LVSL – La “concurrence” est un concept largement mobilisé dans le discours économique et la théorie économique qui dominent. Vous jugez pourtant que c’est un concept flou, mal défini, et en dernière instance contradictoire. Pouvez-vous rappeler les principales apories auxquelles se heurtent ce concept ?

David Cayla – Les économistes utilisent depuis longtemps le concept de « concurrence » dans des acceptions parfois très différentes voire contradictoires.

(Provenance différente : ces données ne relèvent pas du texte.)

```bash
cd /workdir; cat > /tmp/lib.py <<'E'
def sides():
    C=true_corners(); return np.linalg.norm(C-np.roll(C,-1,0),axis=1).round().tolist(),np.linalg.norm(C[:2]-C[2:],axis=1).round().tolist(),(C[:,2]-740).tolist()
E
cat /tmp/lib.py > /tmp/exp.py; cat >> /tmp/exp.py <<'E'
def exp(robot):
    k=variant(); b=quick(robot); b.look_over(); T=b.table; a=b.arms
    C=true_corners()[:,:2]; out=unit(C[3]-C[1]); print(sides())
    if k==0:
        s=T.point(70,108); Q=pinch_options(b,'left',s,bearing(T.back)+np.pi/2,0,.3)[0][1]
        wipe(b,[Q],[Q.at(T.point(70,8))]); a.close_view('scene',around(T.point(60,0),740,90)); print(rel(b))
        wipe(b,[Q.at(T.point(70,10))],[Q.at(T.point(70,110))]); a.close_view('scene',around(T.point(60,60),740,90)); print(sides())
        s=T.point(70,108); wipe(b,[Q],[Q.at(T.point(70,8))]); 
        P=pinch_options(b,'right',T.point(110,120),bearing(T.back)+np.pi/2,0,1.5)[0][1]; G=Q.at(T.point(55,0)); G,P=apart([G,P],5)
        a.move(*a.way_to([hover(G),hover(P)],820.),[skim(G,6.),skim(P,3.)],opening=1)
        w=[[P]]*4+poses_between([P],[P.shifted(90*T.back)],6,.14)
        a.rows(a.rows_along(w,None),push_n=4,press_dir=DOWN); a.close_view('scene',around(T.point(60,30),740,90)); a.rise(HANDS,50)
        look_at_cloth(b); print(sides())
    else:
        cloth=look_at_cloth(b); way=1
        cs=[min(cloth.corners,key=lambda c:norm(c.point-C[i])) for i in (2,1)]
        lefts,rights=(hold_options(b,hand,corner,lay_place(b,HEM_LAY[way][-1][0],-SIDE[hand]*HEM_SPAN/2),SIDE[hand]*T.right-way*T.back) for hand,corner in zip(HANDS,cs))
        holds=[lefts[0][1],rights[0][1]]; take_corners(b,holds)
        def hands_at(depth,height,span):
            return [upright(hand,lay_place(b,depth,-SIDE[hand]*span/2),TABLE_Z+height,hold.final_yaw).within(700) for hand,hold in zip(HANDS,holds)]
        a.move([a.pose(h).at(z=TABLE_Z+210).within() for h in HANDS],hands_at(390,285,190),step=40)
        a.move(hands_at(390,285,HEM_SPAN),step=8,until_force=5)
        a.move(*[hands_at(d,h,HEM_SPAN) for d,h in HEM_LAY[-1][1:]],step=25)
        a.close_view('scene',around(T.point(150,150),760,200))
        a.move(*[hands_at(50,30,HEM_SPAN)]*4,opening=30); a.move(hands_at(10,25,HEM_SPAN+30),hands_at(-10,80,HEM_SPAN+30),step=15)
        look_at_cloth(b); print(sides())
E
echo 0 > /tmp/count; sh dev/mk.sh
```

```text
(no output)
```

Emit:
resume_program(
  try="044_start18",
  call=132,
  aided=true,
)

Il y a d’abord la concurrence vue comme une structure du marché. Dans cette conception, on considère la concurrence comme parfaite lorsque les offreurs et demandeurs n’ont aucun pouvoir sur les prix. Les produits sont homogènes, l’information est parfaite, les modes de production sont les mêmes, les offreurs et les demandeurs sont très nombreux et n’ont aucune influence sur le marché. Dans le même temps, le discours dominant fait de la concurrence le moteur de l’économie – c’est une grande idée de Schumpeter –, dans la mesure où la concurrence favorise l’innovation, le dynamisme des entreprises, etc… Mais s’il y a de l’innovation, cela veut dire que les entreprises vendent des produits différents ; cela veut dire qu’elles ont des brevets ; or le brevet implique un monopole sur l’usage du produit. Le dynamisme de l’économie est donc lié à un pouvoir de marché, et donc à un certain pouvoir de monopole de la part des producteurs, qui décident donc de leurs prix. On voit bien qu’Apple décide de ses prix, et c’est en cela qu’elle est innovante. Cette seconde conception de la concurrence considère que la concurrence émane non de la structure du marché mais des comportements des entreprises et des entrepreneurs.

Or, ces conceptions de la concurrence sont donc contradictoires. La première théorie postule que la concurrence est parfaite lorsque les producteurs n’ont aucun pouvoir sur le marché ; l’autre que la concurrence émane des producteurs… ce qui implique un certain pouvoir de monopole et un certain contrôle du marché par les entreprises. Des économistes distingués comme Jean Tirole mélangent allègrement ces deux acceptions de la concurrence : pour eux, la concurrence favorise à la fois la baisse des prix, qui seraient fixés par le marché, et l’innovation… qui implique un pouvoir de marché, et donc un pouvoir de décider au moins en partie des prix. Autrement dit, on ne peut affirmer à la fois que la concurrence favorise l’innovation et fait baisser les prix. Si on veut être cohérent, c’est soit l’un, soit l’autre.